A long time ago, when I was in my forties, I had a lot more creative energy than I do now. I’ve always had more imagination than I knew what to do with, but I no longer have as much energy as I need to do anything with it. Back then I could work on my fiction six, eight, or more hours a day. These days, if I get a full four hours in, I’m doing well. I also no longer have the strength to move refrigerators or pianos, as I did even seven years ago, and I don’t like carrying forty pound bags of kitty litter. This happens when you get older. Along with being startled by what you look like when you accidentally see yourself in a mirror.
But for my money, getting older is a good thing.
Someone once asked me, “Wouldn’t it be nice to be young again?” I told him that I wouldn’t mind having the strength, the endurance, even the hair of when I was younger, but there was no way I would trade in my experience just for the sake of youth. There are too many memories. There are too many mistakes I learned how to not make a second time. I acquired skills at being a writer which I will fight to the death to keep. Not to mention all the social skills, which I keep on practicing and improving.
So, no, I don’t want to be young again. I don’t like the physical deterioration, the loss of functions, the pains and aches. Who would? But there’s a price for everything. TANSTAFL, as Heinlein said — There’s no such thing as a free lunch. And I figure that bearing up under all consequences of aging is the price that I am more than willing to pay for the privilege of getting older.
And I intend to get a lot older yet.
Being of a similar age, I agree with everything said here. I might add that this has been one of the most interesting periods of time to be alive. I read tons of science fiction as a kid, and now I’m living in a lot of the world from those books. Space travel was an idea for kooks when I first became enamored of it, and now we’ve walked on the moon. And it looks as though things will get more interesting still.
The futurists never got it right. The SF writers frequently came close. We are living in the future!
You’ve put your finger on an important aspect of the question: we ponder “being young again” as though it meant “looking young again.” But being young means not having lived for all the years, and all the experiences, that come with age. Would I want to go through all that crap a second time, just to get rid of the stiffness I feel in my joints sometimes? I’m with you on your answer to that. While I can no longer lift heavy objects either, I can live without that ability for the sake of other things I’ve picked up along the way (one of which is the right to ask younger folk to carry heavy objects for me).

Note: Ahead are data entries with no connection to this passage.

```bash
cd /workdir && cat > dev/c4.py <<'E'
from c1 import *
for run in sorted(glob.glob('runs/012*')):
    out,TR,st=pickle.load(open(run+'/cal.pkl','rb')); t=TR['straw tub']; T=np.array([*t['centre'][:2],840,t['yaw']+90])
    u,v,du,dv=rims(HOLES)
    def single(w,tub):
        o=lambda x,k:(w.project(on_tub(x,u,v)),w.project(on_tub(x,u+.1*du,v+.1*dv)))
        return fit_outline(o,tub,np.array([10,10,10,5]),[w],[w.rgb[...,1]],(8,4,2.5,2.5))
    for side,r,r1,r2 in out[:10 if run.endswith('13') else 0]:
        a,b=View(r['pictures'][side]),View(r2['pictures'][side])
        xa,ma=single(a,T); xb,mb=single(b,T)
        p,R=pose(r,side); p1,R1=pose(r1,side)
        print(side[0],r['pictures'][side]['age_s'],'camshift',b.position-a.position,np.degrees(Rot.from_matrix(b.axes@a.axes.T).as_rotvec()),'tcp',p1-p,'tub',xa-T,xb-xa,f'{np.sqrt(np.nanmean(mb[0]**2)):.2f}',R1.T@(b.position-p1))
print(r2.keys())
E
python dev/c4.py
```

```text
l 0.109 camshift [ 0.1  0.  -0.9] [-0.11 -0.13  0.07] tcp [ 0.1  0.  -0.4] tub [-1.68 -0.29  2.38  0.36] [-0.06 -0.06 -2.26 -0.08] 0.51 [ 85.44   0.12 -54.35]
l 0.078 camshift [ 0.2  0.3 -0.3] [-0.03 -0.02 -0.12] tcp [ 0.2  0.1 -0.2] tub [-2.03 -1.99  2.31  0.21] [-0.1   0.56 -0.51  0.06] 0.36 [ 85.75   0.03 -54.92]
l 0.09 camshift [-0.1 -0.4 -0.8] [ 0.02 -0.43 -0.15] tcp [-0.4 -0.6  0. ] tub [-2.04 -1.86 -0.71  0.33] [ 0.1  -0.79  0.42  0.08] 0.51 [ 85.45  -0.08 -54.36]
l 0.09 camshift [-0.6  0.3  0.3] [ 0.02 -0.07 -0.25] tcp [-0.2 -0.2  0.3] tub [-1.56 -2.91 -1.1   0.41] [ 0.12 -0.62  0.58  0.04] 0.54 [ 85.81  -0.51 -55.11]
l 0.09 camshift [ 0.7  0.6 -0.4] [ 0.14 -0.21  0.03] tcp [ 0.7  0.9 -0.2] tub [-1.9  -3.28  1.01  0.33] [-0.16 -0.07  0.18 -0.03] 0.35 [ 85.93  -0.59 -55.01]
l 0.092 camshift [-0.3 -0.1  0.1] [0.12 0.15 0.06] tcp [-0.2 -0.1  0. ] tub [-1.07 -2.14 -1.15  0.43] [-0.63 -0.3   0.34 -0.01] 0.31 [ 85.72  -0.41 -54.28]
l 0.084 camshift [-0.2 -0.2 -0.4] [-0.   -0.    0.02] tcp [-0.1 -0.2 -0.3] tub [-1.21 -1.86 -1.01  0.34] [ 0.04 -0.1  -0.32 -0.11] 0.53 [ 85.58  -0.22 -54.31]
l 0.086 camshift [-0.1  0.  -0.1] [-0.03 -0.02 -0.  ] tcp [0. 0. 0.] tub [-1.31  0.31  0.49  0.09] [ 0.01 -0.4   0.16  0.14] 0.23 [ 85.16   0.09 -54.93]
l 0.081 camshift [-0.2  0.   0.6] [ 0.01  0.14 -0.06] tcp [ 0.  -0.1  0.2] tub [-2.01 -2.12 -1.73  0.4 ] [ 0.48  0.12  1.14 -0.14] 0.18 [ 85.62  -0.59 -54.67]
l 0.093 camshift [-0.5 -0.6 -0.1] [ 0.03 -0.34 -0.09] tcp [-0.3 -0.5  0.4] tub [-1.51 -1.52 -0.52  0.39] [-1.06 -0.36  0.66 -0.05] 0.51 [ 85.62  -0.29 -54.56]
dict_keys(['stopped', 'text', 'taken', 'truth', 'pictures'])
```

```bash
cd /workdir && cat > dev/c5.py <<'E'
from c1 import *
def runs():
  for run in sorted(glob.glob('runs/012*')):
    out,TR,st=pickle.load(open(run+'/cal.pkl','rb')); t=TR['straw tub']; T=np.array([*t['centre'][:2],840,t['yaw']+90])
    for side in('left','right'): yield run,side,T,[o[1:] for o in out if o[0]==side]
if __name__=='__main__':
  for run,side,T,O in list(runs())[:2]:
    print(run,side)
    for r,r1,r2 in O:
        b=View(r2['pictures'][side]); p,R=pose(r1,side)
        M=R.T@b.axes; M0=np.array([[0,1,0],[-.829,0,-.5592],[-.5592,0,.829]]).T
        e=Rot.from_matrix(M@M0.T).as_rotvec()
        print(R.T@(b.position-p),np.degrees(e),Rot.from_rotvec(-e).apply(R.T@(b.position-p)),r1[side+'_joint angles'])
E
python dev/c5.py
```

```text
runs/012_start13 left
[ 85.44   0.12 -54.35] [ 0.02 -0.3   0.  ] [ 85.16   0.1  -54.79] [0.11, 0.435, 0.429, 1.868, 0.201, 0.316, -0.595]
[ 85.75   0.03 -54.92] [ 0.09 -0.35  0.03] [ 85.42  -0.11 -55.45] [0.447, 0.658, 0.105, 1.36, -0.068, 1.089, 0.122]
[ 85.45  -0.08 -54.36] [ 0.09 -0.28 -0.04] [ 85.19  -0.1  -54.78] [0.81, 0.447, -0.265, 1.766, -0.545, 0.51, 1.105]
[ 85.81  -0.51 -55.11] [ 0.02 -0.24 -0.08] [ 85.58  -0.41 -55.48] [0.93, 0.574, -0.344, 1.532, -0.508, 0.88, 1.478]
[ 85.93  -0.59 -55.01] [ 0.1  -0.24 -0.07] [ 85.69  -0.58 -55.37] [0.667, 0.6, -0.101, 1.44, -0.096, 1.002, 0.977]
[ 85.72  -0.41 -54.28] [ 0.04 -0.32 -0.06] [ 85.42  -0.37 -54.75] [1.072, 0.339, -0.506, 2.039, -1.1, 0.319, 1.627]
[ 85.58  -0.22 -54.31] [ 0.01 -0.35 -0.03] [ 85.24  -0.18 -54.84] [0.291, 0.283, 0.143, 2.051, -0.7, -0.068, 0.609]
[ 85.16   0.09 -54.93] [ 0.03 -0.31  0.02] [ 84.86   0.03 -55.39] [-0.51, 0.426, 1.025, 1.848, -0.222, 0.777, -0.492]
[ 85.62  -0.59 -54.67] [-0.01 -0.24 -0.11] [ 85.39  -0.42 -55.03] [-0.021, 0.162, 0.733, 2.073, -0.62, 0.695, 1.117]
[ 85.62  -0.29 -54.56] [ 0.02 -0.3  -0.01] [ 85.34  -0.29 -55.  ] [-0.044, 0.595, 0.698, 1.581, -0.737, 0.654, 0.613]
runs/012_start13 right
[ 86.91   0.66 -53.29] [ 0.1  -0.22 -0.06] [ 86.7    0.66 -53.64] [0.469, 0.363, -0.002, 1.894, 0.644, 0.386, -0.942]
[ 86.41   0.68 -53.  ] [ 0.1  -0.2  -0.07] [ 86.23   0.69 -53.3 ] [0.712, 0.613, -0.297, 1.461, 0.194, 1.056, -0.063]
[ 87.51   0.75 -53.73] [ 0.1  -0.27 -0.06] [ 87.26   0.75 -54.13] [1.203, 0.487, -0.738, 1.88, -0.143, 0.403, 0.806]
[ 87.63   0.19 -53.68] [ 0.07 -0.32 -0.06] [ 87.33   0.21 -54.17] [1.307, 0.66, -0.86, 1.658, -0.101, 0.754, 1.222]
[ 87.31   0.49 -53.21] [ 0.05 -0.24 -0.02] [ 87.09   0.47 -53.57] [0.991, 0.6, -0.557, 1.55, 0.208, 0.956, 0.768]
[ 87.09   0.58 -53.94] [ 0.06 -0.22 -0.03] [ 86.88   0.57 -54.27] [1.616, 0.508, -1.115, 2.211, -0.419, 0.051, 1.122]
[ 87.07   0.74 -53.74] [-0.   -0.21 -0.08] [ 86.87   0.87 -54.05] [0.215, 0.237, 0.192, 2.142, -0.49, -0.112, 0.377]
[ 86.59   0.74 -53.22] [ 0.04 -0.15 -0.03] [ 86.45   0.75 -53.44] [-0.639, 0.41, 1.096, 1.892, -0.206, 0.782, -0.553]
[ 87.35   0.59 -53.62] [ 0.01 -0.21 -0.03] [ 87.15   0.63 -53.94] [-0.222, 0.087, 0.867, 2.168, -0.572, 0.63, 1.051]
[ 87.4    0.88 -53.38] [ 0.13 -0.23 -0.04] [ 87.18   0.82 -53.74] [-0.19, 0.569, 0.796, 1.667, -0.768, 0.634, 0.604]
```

The future we expected, however, is another matter. As Charles Platt once said to me, “I truly believed that, by now, I would be able to buy a commercial ticket to the moon.” (And he said that to me in 1993!) Well, looks like we’re not going, Charles. Sorry about that one.
But we do have hand-held computing gadgets that can tell us almost anything known to humanity, that can put us in contact with almost anyone else, almost anywhere, and that can amuse, educate, and assist us in almost limitless ways. (In the ’80s, I worked alongside some phone company scientists who insisted that the numbers proved there would never be video-on-demand. Not only is that the only kind of video we watch now in my household, I can even get it on that hand-held computing gadget. There’s another one the futurists got wrong, but the writers saw it coming.)
We never got the moonships, but we got a lot of other stuff. On the whole, we’ve done pretty well. And anyone my age or older got to see it as it happened, which no one after us ever will again. I saw Armstrong step off the LEM. I programmed an Apple II with my own hands. I watch television on a screen that’s about an inch thick, but wider than the one we used when my family gathered for slide shows when I was a kid, and what I watch is on-demand.
More than anything, though, I got to see those things as they happened for the very first time. I do not believe the species will witness a technological revolution of this relative magnitude again. Only those of us who are alive and old enough today can tell anyone younger what experiencing that was like. The cost of that experience includes being the age we are.
On the whole, it has been worth it.
Thank you for that comment. It adds a lot to what I said, and I agree with your observations. There’s more than one way to see the benefits of getting older, aside from not dying, and those who have a similar point of view could add more to our thoughts.